Confused? To clear things up, let’s add an implicit conversion routine to the Rectangle structure using the C# implicit keyword (note that the following code assumes the width of the resulting Rectangle is computed by multiplying the side of the Square by 2):
public class Rectangle { ... public static implicit operator Rectangle(Square s) { Rectangle r = new Rectangle(); r.Height = s.Length; // Assume the length of the new Rectangle with // (Length x 2) r.Width = s.Length * 2; return r; } }
With this update, you are now able to convert between types as follows:
static void Main(string[] args) { ... // Implicit cast OK! Square s3 = new Square(); s3.Length= 7; Rectangle rect2 = s3; Console.WriteLine("rect2 = {0}", rect2); DrawSquare(s3); // Explicit cast syntax still OK! Square s4 = new Square(); s4.Length = 3; Rectangle rect3 = (Rectangle)s4; Console.WriteLine("rect3 = {0}", rect3); Console.ReadLine(); }
Like overloaded operators, methods that are qualified with the implicit or explicit keywords have "special" names in terms of CIL: op_Implicit and op_Explicit, respectively (see Figure 12-4).

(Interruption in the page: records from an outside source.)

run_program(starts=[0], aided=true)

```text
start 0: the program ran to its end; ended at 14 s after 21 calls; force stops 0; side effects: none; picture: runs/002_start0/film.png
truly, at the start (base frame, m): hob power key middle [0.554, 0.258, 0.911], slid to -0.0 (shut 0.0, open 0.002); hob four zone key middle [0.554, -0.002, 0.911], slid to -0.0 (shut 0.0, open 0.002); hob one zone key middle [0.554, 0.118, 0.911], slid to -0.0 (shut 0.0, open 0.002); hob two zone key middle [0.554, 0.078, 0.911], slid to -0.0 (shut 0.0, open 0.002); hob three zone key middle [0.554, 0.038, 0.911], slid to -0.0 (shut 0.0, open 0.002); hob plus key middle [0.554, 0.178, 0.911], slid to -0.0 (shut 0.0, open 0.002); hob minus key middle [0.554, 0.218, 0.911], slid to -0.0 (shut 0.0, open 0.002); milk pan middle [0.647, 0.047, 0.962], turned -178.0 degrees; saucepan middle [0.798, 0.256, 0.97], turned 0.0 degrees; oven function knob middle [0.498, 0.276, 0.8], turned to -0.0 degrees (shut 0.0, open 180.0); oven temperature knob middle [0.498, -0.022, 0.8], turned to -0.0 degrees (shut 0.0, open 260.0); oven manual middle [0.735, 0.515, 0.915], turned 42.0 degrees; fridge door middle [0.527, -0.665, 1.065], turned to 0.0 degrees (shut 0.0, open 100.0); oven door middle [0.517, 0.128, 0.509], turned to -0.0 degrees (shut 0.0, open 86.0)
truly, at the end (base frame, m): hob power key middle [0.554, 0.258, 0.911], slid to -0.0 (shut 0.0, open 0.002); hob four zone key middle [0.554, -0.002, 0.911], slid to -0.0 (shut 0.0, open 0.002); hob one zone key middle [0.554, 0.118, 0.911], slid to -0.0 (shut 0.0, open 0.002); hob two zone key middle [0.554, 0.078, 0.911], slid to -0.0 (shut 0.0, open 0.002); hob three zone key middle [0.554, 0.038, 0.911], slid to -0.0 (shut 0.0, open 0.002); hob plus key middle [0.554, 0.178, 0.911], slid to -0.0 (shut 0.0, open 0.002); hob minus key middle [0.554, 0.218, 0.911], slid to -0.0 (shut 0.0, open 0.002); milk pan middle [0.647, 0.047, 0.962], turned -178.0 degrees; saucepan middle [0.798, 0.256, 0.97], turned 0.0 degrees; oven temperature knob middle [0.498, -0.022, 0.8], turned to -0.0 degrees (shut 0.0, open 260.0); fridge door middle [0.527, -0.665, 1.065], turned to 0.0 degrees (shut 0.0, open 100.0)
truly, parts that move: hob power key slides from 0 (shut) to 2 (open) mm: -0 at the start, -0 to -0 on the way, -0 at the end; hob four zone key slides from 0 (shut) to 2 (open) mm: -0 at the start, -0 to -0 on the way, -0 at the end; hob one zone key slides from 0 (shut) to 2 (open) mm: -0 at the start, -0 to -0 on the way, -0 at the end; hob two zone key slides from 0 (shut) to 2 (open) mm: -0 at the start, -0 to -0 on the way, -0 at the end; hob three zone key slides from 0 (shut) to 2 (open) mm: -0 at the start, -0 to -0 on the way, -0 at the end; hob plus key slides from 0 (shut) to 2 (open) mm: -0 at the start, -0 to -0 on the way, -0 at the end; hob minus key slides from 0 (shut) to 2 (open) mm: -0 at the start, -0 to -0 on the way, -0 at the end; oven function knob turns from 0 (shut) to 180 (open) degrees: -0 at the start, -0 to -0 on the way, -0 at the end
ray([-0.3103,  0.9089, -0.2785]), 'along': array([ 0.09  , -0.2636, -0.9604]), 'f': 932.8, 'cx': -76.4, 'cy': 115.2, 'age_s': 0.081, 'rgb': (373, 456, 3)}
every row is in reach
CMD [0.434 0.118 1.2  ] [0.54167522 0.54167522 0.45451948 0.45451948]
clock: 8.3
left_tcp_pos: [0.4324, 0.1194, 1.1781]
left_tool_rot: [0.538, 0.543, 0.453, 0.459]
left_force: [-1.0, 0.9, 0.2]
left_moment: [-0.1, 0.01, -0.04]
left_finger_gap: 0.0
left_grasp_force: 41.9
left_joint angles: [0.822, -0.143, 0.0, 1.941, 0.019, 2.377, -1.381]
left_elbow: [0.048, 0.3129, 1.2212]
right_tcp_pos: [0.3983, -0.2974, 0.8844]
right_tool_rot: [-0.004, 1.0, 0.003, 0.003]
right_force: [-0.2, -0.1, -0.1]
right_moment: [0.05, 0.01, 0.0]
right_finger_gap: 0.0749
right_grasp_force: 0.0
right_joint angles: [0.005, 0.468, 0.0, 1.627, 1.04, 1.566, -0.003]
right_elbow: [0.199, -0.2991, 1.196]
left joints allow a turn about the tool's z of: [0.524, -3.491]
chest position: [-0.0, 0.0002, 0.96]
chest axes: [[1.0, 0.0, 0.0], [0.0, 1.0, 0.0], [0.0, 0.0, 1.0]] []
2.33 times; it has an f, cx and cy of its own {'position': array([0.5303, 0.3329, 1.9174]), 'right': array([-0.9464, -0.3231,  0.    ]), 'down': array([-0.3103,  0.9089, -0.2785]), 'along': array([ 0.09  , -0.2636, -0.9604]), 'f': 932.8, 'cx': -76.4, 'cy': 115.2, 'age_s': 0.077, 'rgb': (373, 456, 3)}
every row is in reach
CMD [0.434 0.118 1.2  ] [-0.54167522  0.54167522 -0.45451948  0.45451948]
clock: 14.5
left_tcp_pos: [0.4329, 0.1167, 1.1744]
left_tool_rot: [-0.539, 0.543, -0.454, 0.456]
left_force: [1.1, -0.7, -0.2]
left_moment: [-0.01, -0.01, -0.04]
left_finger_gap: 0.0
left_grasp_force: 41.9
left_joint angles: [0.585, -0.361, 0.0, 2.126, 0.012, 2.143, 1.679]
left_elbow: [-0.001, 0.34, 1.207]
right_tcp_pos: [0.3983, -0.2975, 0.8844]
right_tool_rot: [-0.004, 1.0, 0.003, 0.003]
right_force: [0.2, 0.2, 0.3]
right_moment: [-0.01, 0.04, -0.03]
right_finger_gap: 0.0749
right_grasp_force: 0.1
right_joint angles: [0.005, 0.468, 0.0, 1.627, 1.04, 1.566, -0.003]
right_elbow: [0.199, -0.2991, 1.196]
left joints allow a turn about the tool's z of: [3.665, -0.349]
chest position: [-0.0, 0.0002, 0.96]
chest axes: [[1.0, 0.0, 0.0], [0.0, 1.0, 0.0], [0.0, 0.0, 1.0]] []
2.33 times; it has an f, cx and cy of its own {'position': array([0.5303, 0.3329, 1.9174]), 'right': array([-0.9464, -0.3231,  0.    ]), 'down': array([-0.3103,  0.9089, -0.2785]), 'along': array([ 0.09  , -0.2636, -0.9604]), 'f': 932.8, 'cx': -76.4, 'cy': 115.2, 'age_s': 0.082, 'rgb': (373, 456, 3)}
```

Figure 12-4. CIL representation of user-defined conversion routines
Note The Visual Studio 2010 Object Browser shows custom conversion operators using the “explicit operator” and "implicit operator" icons.
That wraps up our look at defining custom conversion routines. As with overloaded operators, remember that this bit of syntax is simply a shorthand notation for “normal” member functions, and in this light it is always optional. When used correctly, however, custom structures can be used more naturally, as they can be treated as true class types related by inheritance.